Could using tissue culture plant cloning create figs without FMV? I have seen the home kits online, anyone know if they work? Just thought it may be a way to bring back some good stock.

I don't know if it can be done, but I would be highly skeptical of being successful with a home kit. I've watched people doing tissue culture in labs, and a great deal of equipment, plus knowledge and experience of both plant material as well as using true sterile technique is required for success.

 

Even if you could re-establish virus free trees, how would you be able to keep them from being re-infected with such a wide-spread contagious pathogen? Most of the cuttings or rooted plants I've seen - from different states/sources - have FMV.

tissue culture the thing and keep it in bubble?

i like my fig with sprinkle of FMV.. but no RKN, please.

pete

FMV in figs was first described by Condit and Horne in 1933.
I have some literature on experiments that were done under strict sterile conditions in lab and new plants grown were tested to be free of the virus.

Also yes they can easily be reinfected.
From reading this literature its not for the gardener to do.

As a note mosaic virus is in many other plants other than figs for example squash, cucumbers, tomatoes etc it just has a different abbreviation .
Pictures of mosaic in veggies can easily be seen online if searched.

UcDavis did a study of it but not sure if they ran out of funds or what was the outcome .


I

Generally Mosaic viruses are hard to get rid of, for my work the Green mottle cucumber mosaic virus can be a killer, it can wipe out the entire crop and you're done same as ToMV and TMV, TSWV. mostly plants with resistance are bred but there is always a drop in production for the resistance.  We do a lot for cleaning in between crops and then something as easy as a bird, aphid, thrips could just as easily infect us.

Growing virus free stock can be done but like the others have said it may be difficult to maintain that; however, I think it may be a good thing to try for hard to root varieties it could make it easier to establish a large stock of hard to root ones.  Just have to make sure everything is really really clean.

Florida Hill Nursery claims to sell plants grown from tissue culture. I ordered 3 last year and they are either seedlings or as advertised. 2 plants are showing red growth tips, while one is not, all are supposed to be Brown Turkey, time will tell...

Thanks for all the good information.
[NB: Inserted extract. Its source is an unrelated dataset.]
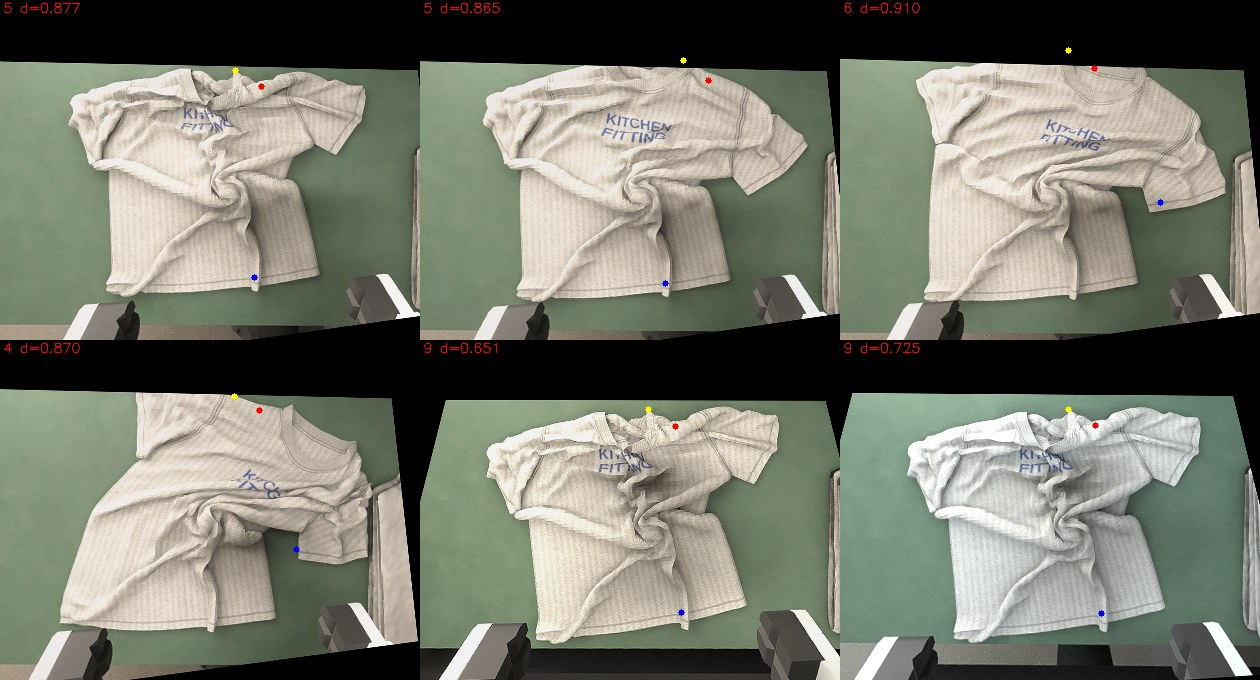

I should have known if it was a good idea someone would have done it already. I guess my experiment with grafting figs to wild Mulberry trees will be a flop as well.

Found a good link for those wishing to do it themselves, on the cheap. http://www.kitchenculturekit.com/StiffAffordablePTCforhobbyists.htm.

(Note - I did not read the entire site.) The type of tissue culture they are using at that site is bascially making leaf cuttings, which some plants like begonia and african violets (their example) can do without all the steps. If you did the same thing with a fig leaf, you would still have the virus since the virus is in the leaf tissue - and I doubt such leaf culture would work on figs. It is not the technique of tissue culture per se that rids a variety of disease, but rather very young, non-diseased tissue used in the culture.

 

The kind of tissue culture required to rid oneself of a virus is meristem culture, which is using only the very small meristem (actively growing apical tip - just a cluster of small cells) where the cells are actively dividing. For that, you would need a microscope to find and excise it, culture, and then divide. Methods vary.

 

Theoretically, you can get a separate plant to develop from each living non-differentiated cell since each cell has a nucleus that contains a complete set of genetic information that would be required to grow a whole plant. Because of this capability, growers now use tissue culture for making great numbers of plants from a small amounts of plant material.

 

In the 'old days' to get a new plant either from grafting or cuttings, you needed one node/axillary bud to grow into that plant. Today, you only need, theoretically, one cell. Many things are now propagated via tissue culture, but that is as much for propagating in great numbers as it is for rendering something disease free - though that is an added bonus if the right tissues are used.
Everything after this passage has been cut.